I only learned this because I looked at the Associated Press's feeds on Christmas evening and saw this headline -- "No consequences for lying borrowers."

In an item time-stamped December 25, AP national business columnist Rachel Beck (note: not a reporter) used language that would ordinarily cause many in the press to characterize such a person as a hard-hearted meanie to describe the results of this core Obama initiative this far:

No consequences for lying borrowers

The government shouldn't reward liars. But that's the effect of changes to the Obama administration's failing program to help homeowners modify their mortgages.

Until recently the rules were clear: if you grossly understated your income to qualify for the program, you had to restart the loan modification process.

.... The program isn't working like it's supposed to.

.... How's the government responding? By letting homeowners who fudge their income numbers off the hook with little more than a wink and a nod.

The directive was actually issued on December 16 (PDF). Its first few paragraphs read as follows:

Critical Home Affordable Modification Program Waiver Granted to Participating Servicers

Effective today, a new critical Home Affordable Modification Program (HAMP) Waiver is granted to participating servicers, as detailed below.

Permanent HAMP Waiver for Elimination of the 25% Trial Period Restart Rule #20091203

Supplemental Directive 09-01 (issued April 6, 2009) required borrowers to be reevaluated for a HAMP trial period if their verified income (as evidenced by the borrower's documentation) exceeded the initial income information used by the servicer to place the borrower in the trial period by more than 25%. The borrower would be reevaluated based on the program eligibility and underwriting requirements and, if eligible, would have to restart the trial period.

With the issuance of this waiver, borrowers are no longer required to restart the trial period. The trial period payments would not be adjusted, but the permanent modification terms would be based on the borrower's higher verified income.

Note the word "permanent." For the duration of the program there will be no sanctions to loan modification applicants who seriously understate their income in an attempt to get approved for lower payments. If caught, they just have to revise what they previously submitted. Unless the dark side of human nature has magically changed during the past Christmas season, this will of course encourage unethical applicants, a number of whom surely fudged on their existing mortgage apps, to see how much fibbing they can get away with.

Here is other choice text from Beck's blast (some of what follows was between sections already excerpted above):

.... The federally funded Home Affordable Modification Program was aimed at getting banks to rework mortgages for homeowners in order to slow the pace of foreclosures. The government set a goal of modifying up to 4 million mortgages over the next three years.

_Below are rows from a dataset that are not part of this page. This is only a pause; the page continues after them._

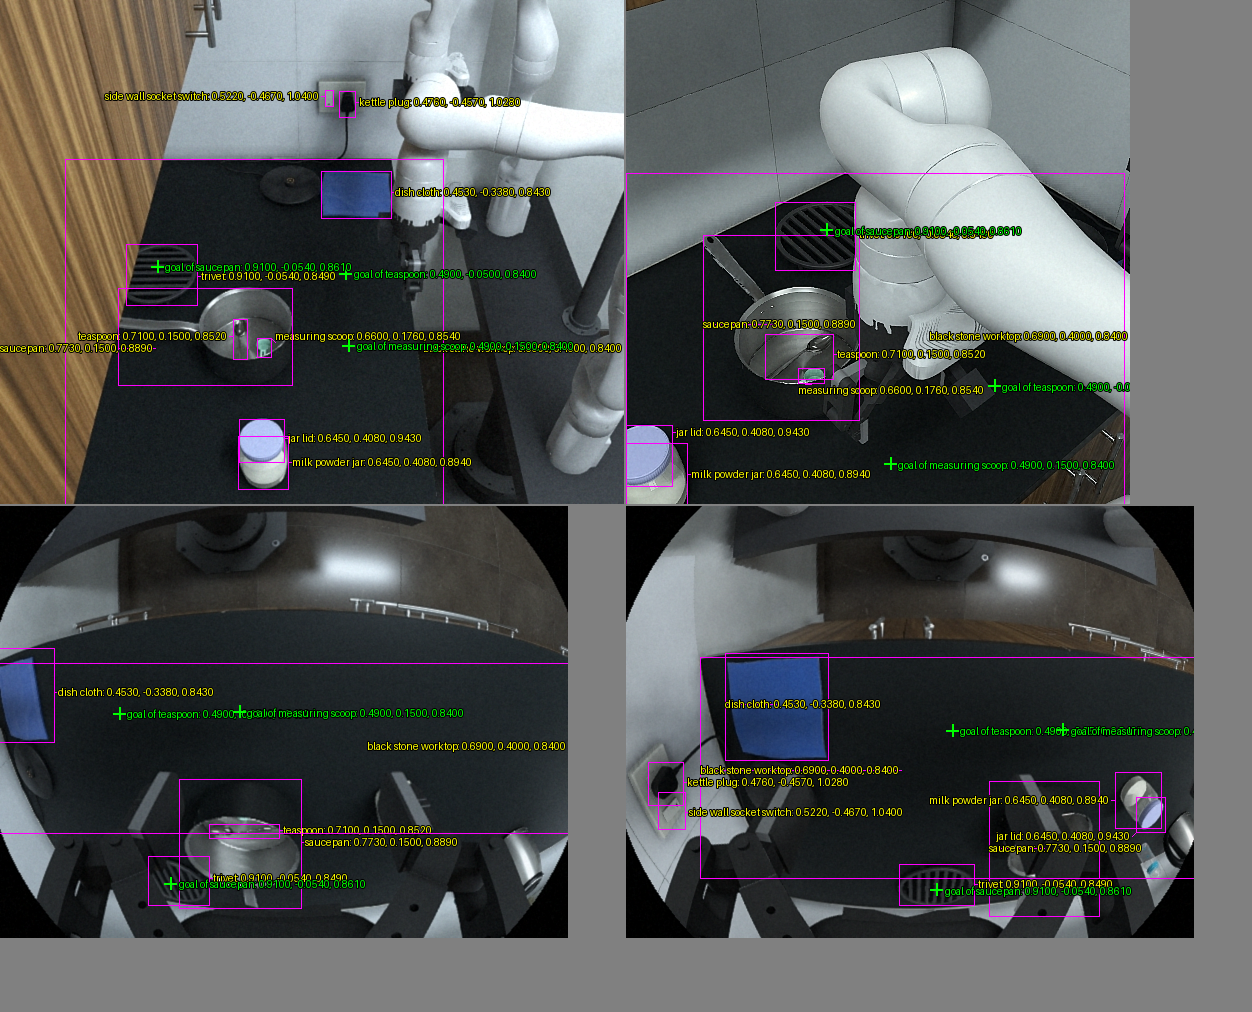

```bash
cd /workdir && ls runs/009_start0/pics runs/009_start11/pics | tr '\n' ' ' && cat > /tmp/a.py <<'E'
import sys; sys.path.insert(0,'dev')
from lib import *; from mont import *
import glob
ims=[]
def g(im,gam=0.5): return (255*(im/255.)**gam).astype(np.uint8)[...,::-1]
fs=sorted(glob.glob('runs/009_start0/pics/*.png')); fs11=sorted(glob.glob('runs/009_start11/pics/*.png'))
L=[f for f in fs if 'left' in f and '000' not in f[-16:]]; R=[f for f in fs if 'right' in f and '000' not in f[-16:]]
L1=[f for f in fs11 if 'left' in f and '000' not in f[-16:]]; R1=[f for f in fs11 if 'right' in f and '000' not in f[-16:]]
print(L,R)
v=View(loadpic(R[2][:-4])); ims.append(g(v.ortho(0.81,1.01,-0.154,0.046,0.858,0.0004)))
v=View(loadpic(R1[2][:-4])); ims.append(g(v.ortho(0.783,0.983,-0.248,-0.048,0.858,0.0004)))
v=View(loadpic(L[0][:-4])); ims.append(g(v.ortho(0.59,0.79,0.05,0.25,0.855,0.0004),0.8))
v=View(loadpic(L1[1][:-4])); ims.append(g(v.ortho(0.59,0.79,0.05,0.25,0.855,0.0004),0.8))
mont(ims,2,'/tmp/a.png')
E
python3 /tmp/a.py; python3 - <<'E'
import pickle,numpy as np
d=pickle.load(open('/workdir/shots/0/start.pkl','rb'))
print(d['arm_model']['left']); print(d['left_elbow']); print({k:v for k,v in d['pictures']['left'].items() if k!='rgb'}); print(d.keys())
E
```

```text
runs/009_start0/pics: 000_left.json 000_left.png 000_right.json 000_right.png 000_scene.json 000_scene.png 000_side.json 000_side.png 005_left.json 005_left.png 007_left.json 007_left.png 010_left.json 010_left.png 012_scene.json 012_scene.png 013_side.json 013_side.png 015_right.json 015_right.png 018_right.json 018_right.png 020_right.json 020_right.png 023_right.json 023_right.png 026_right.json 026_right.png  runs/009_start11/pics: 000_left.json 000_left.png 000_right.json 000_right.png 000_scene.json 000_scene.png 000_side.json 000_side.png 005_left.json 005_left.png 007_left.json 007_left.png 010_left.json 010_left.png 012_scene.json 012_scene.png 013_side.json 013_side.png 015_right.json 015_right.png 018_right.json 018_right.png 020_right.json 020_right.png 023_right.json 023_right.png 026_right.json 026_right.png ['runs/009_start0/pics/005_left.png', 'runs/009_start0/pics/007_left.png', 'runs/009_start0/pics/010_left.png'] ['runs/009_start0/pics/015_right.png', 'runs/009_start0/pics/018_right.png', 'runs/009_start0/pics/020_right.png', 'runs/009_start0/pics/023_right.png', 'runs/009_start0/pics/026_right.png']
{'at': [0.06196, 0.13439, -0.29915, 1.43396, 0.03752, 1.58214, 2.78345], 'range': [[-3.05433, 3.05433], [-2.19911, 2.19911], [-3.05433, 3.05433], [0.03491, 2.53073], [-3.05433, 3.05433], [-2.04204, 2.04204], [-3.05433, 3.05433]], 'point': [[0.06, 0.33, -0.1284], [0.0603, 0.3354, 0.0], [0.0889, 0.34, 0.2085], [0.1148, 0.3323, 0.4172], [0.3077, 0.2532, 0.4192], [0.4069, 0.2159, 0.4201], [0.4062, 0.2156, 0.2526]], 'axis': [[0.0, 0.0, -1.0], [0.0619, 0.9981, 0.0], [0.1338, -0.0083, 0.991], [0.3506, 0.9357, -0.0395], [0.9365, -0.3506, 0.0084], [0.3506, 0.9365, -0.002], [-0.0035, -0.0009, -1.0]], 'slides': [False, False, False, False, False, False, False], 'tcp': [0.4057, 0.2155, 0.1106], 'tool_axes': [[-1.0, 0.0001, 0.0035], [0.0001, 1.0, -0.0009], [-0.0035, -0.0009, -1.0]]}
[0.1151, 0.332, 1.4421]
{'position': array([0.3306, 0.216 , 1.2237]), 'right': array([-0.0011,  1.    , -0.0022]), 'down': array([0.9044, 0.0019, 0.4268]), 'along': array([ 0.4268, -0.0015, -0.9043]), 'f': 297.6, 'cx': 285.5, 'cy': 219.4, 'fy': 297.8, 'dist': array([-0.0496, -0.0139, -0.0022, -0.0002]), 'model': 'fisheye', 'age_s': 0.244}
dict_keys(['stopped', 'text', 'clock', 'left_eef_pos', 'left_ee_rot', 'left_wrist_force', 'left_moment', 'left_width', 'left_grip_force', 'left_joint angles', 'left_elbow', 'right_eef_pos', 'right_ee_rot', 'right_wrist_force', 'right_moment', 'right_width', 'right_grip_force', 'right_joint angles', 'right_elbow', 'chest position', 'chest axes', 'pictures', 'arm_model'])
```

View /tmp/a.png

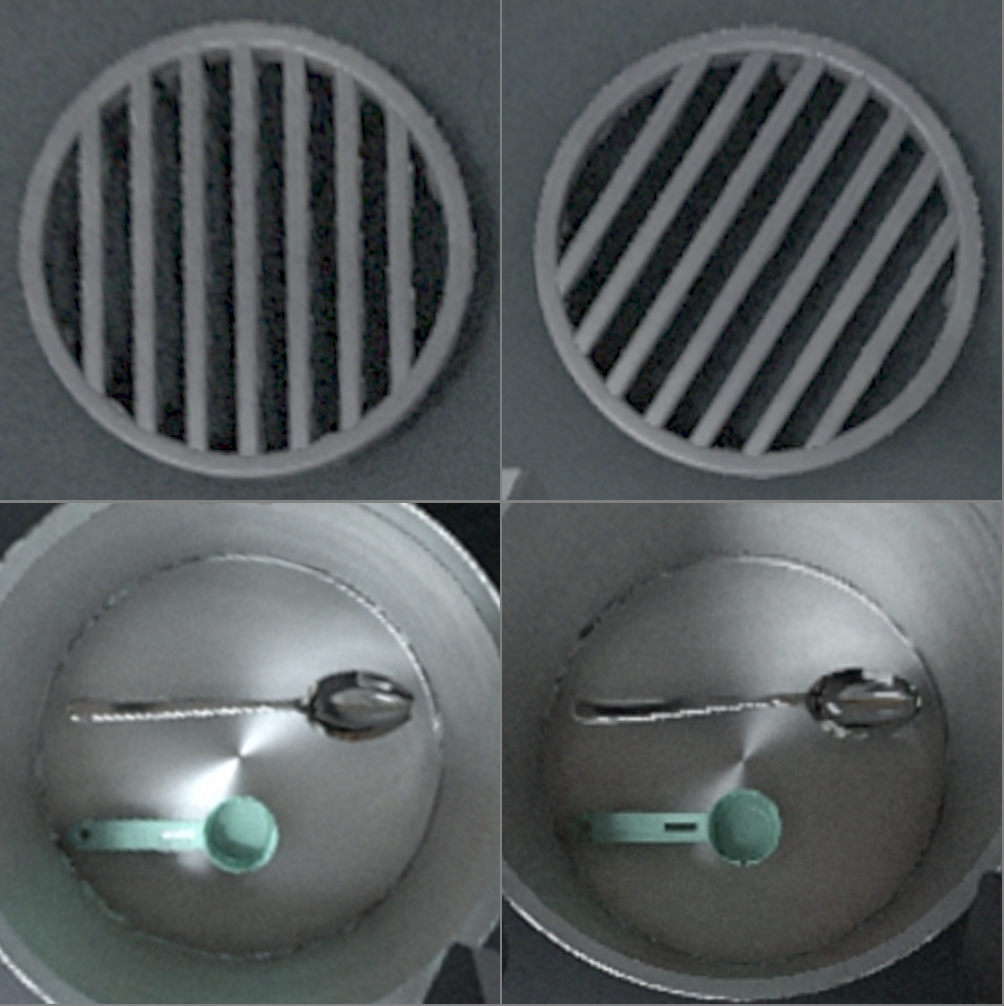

.... Since March, just 31,000 homeowners have won permanent relief (out of 728,000 modifications under way, according to a December 10 program press release -- Ed.). One big reason why is that lenders are doing what they should have been doing all along - requiring things like proof of income.

.... Under the $75 billion program, lenders are paid by the government to alter mortgages in hopes that cheaper loans will lead to fewer defaults.

.... Borrowers say lenders are permitting trial modifications, but few are being made permanent. Lenders say borrowers aren't providing all the necessary paperwork to get loans permanently altered.

.... The government needs this program to work - and fast. That's the only way to explain the Treasury Department's waiver of a requirement punishing borrowers who understate their income by 25 percent or more when trying to get a modification.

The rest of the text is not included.